Grand amateur de théâtre, Yoland décide à l’été 1984 de monter une pièce de Robert Lamoureux, Le Charlatan, à la Cité des jeunes de Vaudreuil. Il me demande de jouer à ses côtés.

J’avais déjà fait du théâtre parlé à la radio et à la scène. Au Théâtre Club, notamment, à la demande de Monique Lepage, de même qu’à La Poudrière, dans un spectacle intitulé The Hollow Crown – une collection d’extraits de Shakespeare – et dans Love thy Neighbour, une pièce à deux personnages écrite à mon intention par Jack Krips, où j’incarnais … un chanteur d’opéra prénommé Robert.

L’offre de Yoland pique mon intérêt. J’accepte, malgré l’horaire invraisemblable auquel je serais astreint pendant deux mois: mon job à temps plein à Lachine s’additionnerait de six représentations par semaine du Charlatan. Mais la pièce était très drôle. Nous avons eu un plaisir fou tous les deux cet été-là.­

Ce fut là ma dernière association professionnelle avec Yoland Guérard. Peu après, il a été nommé directeur du Centre culturel canadien à Paris, événement souligné par un hommage spécial au réseau TVA que j’ai eu l’honneur d’animer.

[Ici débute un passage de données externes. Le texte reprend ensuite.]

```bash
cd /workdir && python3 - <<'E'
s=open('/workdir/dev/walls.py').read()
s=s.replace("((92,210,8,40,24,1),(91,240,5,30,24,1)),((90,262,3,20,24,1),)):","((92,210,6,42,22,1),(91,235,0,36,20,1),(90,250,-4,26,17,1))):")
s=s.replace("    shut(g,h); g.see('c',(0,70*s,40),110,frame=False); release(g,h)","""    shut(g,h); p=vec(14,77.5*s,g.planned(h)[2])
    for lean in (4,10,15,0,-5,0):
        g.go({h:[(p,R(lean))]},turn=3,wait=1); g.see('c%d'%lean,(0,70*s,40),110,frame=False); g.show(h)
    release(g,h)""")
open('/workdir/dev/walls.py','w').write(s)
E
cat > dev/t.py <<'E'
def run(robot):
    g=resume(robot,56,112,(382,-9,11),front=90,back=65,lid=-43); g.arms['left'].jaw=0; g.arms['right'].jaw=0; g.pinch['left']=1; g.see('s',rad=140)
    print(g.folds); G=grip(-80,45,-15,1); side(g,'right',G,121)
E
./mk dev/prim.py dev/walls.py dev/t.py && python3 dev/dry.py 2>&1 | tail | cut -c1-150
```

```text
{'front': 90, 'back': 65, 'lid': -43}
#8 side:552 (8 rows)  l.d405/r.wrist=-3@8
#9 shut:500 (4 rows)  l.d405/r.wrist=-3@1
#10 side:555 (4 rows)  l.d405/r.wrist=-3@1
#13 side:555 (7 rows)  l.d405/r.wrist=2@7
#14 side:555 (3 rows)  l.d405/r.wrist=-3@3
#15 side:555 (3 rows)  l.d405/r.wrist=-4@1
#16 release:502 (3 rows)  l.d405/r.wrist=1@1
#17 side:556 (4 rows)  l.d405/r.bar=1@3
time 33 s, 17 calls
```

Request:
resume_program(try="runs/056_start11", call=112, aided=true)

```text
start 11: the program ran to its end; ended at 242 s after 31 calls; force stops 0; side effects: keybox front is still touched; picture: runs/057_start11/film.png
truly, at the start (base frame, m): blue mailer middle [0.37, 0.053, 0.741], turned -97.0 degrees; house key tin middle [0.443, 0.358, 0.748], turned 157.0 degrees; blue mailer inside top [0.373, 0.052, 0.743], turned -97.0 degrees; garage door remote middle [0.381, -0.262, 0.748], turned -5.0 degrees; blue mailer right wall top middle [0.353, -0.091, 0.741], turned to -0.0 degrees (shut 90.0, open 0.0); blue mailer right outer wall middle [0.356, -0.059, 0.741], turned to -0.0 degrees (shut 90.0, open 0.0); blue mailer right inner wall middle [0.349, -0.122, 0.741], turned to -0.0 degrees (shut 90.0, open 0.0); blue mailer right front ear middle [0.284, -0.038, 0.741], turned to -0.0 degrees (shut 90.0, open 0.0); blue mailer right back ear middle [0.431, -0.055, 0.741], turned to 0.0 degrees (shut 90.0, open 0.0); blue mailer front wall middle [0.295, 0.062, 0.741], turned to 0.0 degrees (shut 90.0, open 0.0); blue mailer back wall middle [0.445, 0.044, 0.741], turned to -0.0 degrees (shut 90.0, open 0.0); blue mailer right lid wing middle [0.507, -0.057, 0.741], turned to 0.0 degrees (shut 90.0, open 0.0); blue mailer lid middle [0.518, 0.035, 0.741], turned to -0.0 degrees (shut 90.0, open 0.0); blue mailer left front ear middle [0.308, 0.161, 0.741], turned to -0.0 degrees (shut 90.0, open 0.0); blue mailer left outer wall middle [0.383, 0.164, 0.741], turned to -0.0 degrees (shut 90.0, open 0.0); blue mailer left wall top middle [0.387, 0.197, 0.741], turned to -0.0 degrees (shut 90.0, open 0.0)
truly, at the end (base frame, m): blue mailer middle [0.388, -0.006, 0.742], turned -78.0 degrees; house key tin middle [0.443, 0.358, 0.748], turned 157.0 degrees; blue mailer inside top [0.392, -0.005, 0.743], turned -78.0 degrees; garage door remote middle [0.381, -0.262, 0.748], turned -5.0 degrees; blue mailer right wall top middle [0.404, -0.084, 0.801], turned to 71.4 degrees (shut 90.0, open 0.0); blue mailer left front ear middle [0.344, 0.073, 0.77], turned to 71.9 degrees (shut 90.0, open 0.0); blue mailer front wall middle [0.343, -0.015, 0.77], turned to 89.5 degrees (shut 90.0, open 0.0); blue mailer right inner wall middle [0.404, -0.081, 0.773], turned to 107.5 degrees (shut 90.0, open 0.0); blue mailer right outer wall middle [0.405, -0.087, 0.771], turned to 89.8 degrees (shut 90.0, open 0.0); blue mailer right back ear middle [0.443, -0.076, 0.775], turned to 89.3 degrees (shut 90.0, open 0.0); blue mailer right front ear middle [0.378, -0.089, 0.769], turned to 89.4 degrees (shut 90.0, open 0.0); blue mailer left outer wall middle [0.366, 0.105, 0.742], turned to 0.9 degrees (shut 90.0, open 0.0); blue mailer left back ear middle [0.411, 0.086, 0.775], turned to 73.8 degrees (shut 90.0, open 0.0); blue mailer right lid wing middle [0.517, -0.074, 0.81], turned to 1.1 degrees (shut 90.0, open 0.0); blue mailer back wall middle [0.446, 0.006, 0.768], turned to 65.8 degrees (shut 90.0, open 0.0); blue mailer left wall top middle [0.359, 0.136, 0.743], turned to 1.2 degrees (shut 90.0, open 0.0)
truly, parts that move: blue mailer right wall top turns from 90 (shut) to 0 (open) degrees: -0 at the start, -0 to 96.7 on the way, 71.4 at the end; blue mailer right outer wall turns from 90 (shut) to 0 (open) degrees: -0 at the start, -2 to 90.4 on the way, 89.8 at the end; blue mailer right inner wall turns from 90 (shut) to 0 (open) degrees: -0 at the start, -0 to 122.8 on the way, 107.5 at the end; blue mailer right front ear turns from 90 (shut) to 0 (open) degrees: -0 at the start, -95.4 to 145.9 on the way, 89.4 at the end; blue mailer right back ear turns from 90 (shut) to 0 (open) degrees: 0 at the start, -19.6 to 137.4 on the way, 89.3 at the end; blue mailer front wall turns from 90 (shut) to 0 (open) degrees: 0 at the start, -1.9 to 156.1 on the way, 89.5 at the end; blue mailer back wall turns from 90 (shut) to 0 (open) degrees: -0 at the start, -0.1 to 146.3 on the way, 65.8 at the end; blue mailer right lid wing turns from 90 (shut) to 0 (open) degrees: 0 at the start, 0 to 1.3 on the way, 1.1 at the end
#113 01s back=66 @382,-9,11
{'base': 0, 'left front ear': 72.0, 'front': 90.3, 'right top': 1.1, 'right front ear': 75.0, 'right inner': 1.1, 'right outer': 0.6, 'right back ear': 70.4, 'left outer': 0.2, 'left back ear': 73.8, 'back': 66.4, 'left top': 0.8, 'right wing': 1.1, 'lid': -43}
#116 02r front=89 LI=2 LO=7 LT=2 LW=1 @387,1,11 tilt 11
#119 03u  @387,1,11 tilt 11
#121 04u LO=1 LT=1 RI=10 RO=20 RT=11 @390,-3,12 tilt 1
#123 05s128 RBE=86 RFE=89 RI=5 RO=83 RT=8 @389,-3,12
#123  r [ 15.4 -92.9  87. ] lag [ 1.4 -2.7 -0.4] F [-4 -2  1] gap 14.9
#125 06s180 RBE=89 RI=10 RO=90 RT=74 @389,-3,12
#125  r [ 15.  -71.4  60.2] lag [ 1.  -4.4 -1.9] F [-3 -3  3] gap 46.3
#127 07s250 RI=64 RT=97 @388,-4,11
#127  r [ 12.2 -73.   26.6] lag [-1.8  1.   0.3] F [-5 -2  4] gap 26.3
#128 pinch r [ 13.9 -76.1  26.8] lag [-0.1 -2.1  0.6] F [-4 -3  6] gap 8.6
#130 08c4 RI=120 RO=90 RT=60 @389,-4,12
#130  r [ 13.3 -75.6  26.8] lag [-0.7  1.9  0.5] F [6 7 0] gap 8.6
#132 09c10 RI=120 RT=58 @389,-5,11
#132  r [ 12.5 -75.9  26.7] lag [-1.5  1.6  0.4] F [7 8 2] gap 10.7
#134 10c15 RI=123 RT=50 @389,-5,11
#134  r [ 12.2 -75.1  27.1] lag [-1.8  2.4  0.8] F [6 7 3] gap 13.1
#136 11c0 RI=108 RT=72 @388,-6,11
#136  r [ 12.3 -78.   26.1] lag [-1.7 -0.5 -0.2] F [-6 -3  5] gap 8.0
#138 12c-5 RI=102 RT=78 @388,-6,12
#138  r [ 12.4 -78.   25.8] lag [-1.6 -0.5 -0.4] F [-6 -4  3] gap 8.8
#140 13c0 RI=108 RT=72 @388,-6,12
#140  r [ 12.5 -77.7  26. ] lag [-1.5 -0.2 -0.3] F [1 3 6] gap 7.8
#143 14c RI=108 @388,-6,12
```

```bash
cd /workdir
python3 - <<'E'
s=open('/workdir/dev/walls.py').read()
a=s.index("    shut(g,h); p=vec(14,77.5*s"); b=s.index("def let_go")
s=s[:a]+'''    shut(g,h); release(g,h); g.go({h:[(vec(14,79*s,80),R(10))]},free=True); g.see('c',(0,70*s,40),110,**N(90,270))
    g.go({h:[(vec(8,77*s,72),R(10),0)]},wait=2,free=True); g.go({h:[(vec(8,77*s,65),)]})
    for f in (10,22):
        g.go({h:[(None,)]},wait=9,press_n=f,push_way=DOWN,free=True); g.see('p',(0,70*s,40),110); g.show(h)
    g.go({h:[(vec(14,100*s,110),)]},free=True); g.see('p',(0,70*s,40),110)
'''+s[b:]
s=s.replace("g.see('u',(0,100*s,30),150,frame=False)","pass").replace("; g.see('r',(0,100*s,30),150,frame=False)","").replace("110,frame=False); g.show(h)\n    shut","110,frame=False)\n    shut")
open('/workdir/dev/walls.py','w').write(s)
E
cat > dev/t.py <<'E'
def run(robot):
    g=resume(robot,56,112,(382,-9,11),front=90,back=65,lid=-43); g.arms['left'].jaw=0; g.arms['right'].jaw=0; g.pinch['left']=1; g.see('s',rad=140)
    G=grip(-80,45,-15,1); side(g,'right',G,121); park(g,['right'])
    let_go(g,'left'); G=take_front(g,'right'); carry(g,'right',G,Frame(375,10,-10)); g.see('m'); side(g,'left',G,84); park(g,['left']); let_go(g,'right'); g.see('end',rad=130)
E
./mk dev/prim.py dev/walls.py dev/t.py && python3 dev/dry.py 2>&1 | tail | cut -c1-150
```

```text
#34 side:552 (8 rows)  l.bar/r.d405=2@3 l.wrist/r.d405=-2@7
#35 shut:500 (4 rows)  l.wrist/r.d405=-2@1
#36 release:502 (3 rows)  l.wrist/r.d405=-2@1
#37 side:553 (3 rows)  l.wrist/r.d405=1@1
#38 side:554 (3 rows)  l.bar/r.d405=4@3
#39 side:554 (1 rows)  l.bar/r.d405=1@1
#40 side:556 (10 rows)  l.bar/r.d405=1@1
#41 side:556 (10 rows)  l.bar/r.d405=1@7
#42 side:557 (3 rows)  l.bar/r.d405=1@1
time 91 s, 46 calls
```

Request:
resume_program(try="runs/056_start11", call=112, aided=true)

Un soir de l’automne 1987, vers 22 heures, le téléphone sonne chez moi. C’était l’Agence France-Presse. «Quelles sont vos réactions à l’annonce du décès de Yoland Guérard à Paris? » Je ne savais même pas qu’il était mort! J’en ai beaucoup voulu au journaliste de son horrible manque de tact.

En tout cas, j’espère, mon Yoland, que tu t’entends bien avec André là-haut. (Tous les chanteurs vont au ciel, c’est certain.)